Manipulate a smart contract through the API

To explore the code further, let's assume that the documentation of f() states that the function is never called with a == 65, so any bug with a == 65 is not a real bug. We'll now use Manticore API to know if a constraint is still feasible. For example, the following will constraint symbolic_value to be different from 65 and check if the state is still feasible. Use state.constrain(constraint) to add a constraint to a specific state It can be used to constrain the state after its exploration to check some property on it.

from manticore.ethereum import ManticoreEVM
from manticore.core.smtlib.solver import Z3Solver

solver = Z3Solver.instance()

m = ManticoreEVM()

with open("example.sol") as f:
    source_code = f.read()

user_account = m.create_account(balance=1*10**18)
contract_account = m.solidity_create_contract(source_code, owner=user_account)

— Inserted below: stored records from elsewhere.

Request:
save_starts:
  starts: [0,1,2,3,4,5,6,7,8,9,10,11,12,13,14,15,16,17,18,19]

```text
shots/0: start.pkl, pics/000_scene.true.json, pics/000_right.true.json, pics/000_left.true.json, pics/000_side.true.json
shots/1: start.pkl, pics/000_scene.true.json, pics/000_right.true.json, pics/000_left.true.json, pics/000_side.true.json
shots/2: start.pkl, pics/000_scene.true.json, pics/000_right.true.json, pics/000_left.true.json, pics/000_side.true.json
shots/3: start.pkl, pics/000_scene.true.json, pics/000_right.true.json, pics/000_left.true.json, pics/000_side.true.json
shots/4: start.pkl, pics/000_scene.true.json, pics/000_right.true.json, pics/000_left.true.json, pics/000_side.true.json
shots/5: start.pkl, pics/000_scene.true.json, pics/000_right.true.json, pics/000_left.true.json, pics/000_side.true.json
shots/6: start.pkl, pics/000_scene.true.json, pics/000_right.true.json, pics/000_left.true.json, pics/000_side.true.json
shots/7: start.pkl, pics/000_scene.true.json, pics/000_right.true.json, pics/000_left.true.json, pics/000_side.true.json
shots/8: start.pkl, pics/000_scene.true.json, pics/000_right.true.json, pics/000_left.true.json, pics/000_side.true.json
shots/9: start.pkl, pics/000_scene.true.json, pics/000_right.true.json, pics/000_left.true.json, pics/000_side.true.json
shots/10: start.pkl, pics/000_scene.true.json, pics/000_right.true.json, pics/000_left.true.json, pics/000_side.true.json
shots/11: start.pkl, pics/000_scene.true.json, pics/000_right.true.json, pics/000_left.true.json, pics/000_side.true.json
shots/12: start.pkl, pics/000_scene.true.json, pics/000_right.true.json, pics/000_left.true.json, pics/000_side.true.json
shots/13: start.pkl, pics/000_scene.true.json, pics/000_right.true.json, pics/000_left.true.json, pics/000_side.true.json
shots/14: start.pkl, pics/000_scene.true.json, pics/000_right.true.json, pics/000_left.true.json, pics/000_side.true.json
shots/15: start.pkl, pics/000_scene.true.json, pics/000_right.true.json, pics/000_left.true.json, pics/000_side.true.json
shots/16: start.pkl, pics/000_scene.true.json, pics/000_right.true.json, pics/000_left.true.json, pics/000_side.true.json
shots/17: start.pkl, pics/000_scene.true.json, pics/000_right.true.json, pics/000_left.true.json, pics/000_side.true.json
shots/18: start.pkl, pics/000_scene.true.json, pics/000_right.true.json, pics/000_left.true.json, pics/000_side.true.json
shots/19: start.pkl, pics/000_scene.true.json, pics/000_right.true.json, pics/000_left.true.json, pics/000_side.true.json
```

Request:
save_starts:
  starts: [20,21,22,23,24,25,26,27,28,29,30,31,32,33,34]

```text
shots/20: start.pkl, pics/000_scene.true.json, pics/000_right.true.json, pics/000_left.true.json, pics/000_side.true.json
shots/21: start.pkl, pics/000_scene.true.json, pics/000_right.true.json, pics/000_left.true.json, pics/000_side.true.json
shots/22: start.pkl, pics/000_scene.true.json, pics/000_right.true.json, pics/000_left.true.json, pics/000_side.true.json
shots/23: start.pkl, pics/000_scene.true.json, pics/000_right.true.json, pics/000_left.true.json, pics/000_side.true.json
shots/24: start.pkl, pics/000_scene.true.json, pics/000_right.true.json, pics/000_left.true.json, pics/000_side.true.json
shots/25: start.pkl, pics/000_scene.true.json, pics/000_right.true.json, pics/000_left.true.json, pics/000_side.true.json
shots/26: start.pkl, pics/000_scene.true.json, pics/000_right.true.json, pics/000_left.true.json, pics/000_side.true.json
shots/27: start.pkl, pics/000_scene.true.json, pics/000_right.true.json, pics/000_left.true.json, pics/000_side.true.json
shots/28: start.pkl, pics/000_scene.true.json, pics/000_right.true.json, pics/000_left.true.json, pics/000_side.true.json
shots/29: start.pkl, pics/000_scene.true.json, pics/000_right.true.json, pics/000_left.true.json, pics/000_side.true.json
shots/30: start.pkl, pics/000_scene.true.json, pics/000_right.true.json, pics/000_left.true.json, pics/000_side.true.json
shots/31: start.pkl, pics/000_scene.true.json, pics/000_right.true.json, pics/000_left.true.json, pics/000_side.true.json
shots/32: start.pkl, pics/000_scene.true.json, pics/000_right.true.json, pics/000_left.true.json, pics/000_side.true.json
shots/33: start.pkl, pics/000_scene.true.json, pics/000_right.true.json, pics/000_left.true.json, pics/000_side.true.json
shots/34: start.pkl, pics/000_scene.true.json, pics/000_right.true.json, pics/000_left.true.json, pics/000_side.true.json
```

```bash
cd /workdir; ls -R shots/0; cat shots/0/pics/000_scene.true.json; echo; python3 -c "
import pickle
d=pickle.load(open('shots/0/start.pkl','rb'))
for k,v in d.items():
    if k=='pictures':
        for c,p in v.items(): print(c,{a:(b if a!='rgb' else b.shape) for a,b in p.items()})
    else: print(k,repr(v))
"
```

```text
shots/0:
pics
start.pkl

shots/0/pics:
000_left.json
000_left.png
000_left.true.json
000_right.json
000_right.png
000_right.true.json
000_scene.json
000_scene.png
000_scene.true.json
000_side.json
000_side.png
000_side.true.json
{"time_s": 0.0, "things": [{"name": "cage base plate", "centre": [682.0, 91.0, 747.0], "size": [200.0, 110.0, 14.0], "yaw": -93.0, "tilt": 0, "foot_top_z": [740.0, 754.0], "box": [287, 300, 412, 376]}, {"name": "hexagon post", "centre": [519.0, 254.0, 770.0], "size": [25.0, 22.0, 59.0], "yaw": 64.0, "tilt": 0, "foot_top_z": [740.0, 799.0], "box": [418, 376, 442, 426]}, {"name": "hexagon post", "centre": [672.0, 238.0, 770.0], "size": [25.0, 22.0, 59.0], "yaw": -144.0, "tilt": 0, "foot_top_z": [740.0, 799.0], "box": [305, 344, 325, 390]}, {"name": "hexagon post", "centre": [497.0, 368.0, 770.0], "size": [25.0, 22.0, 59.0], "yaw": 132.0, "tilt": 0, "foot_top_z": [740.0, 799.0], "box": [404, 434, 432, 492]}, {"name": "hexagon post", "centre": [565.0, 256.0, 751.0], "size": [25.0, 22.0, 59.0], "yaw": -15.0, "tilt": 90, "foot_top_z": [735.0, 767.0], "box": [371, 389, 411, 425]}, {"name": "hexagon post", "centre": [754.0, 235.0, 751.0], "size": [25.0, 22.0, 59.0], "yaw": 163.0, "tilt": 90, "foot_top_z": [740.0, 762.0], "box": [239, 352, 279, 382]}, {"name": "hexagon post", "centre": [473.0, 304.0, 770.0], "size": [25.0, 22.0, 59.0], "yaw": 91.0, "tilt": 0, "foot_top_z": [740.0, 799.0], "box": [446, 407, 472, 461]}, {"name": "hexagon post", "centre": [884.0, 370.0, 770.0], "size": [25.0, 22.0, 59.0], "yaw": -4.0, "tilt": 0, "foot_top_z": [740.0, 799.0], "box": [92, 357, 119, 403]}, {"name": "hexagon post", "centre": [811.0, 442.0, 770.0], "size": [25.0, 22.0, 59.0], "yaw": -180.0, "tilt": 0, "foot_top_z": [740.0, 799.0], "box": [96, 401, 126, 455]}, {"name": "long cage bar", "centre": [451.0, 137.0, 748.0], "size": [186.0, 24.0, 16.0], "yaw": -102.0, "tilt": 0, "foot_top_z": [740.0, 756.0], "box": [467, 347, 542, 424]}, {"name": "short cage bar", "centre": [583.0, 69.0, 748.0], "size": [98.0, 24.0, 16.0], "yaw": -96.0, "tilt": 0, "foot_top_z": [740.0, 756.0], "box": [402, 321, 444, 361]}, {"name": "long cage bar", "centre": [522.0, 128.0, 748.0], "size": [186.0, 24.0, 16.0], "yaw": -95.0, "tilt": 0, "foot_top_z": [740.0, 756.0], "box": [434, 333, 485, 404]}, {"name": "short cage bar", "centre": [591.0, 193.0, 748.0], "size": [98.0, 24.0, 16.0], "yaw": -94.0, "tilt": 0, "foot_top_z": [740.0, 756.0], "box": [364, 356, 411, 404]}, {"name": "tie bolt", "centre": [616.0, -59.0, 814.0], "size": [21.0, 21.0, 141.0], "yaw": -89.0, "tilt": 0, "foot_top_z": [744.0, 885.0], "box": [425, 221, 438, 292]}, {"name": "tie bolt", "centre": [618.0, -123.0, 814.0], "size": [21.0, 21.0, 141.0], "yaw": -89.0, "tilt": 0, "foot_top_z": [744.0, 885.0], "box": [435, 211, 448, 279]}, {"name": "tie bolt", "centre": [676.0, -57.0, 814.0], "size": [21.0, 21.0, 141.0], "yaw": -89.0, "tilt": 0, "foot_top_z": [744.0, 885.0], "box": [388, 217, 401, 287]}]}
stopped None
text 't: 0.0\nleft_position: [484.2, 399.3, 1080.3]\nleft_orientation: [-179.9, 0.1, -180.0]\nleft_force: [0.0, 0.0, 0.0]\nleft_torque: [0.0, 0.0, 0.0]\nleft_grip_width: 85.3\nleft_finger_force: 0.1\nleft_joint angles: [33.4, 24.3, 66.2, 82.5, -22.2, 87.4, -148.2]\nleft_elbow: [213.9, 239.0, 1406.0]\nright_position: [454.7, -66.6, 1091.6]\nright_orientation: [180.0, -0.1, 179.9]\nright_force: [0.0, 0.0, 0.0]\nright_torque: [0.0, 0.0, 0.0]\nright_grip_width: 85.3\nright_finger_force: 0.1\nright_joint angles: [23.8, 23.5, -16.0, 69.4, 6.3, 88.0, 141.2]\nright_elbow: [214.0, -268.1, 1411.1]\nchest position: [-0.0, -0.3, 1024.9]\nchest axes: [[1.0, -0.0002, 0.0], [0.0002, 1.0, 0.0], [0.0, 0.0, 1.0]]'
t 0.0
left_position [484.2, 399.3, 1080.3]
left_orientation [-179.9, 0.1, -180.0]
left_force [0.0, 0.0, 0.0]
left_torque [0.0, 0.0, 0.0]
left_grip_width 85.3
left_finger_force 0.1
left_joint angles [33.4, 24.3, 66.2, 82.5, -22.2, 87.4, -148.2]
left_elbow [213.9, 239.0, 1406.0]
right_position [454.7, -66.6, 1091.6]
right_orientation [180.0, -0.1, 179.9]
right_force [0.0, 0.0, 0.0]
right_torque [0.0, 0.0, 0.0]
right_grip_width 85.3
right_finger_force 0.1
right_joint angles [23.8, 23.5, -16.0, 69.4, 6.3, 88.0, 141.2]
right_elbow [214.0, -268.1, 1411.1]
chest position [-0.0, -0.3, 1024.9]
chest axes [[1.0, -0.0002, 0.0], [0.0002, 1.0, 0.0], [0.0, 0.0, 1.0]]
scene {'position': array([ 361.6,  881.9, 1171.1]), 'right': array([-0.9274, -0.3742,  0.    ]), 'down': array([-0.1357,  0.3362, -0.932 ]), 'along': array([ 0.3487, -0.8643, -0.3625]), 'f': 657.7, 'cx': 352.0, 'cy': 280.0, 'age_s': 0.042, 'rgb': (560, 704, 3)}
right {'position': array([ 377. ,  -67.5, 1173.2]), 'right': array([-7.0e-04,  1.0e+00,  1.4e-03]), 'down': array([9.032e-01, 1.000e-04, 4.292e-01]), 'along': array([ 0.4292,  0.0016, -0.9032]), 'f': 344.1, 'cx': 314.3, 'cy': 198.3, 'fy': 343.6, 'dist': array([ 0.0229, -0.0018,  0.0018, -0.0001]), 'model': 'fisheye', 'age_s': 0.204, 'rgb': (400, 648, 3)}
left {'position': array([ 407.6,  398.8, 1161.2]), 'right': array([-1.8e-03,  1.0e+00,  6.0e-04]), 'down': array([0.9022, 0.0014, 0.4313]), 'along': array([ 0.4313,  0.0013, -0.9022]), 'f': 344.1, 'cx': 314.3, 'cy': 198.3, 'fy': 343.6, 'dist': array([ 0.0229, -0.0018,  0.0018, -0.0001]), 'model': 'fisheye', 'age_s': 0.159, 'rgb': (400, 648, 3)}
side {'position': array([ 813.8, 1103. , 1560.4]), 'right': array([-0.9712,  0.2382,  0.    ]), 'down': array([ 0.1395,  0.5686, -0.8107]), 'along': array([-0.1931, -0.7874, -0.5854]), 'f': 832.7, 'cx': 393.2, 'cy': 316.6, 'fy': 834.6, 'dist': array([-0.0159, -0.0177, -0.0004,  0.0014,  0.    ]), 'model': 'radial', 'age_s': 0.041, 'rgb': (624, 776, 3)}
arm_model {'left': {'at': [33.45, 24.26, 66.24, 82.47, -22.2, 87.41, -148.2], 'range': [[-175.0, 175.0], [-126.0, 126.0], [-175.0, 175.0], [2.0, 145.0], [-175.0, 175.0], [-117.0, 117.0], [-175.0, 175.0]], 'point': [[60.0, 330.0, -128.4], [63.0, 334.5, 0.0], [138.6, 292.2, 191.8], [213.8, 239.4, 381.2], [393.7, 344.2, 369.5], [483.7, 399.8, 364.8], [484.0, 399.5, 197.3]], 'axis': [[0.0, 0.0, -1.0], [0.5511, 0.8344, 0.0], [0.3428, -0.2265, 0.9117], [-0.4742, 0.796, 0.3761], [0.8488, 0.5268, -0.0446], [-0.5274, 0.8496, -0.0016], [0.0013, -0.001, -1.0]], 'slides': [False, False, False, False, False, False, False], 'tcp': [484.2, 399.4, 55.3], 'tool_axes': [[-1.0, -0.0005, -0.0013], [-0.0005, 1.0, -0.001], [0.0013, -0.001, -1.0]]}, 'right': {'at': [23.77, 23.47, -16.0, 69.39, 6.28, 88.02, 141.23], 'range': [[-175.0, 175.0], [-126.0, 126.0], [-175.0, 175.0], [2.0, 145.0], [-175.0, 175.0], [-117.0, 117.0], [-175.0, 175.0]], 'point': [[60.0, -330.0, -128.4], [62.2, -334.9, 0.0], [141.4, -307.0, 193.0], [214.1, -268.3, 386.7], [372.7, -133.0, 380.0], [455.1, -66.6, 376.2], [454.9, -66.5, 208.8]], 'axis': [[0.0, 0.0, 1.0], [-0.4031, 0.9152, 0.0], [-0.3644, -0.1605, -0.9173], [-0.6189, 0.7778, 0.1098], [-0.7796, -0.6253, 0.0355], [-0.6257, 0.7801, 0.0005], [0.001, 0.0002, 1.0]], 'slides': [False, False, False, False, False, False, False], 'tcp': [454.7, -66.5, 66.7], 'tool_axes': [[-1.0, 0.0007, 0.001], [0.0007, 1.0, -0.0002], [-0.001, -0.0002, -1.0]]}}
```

symbolic_var = m.make_symbolic_value()
contract_account.f(symbolic_var)

no_bug_found = True

## Check if an execution ends with a REVERT or INVALID
for state in m.terminated_states:
    last_tx = state.platform.transactions[-1]
    if last_tx.result in ['REVERT', 'INVALID']:
        # we do not consider the path were a == 65
        condition = symbolic_var != 65
        if m.generate_testcase(state, name="BugFound", only_if=condition):
            print(f'Bug found, results are in {m.workspace}')
            no_bug_found = False

if no_bug_found:
    print(f'No bug found')
    

Conclusion

Doing code analysis is boring, annoying and not really rewarding - I mean, at most, you'll find a bug. But, if you have decided to workin the blockchain space, this should be a mandatory step in your software development life cycle (SDLC).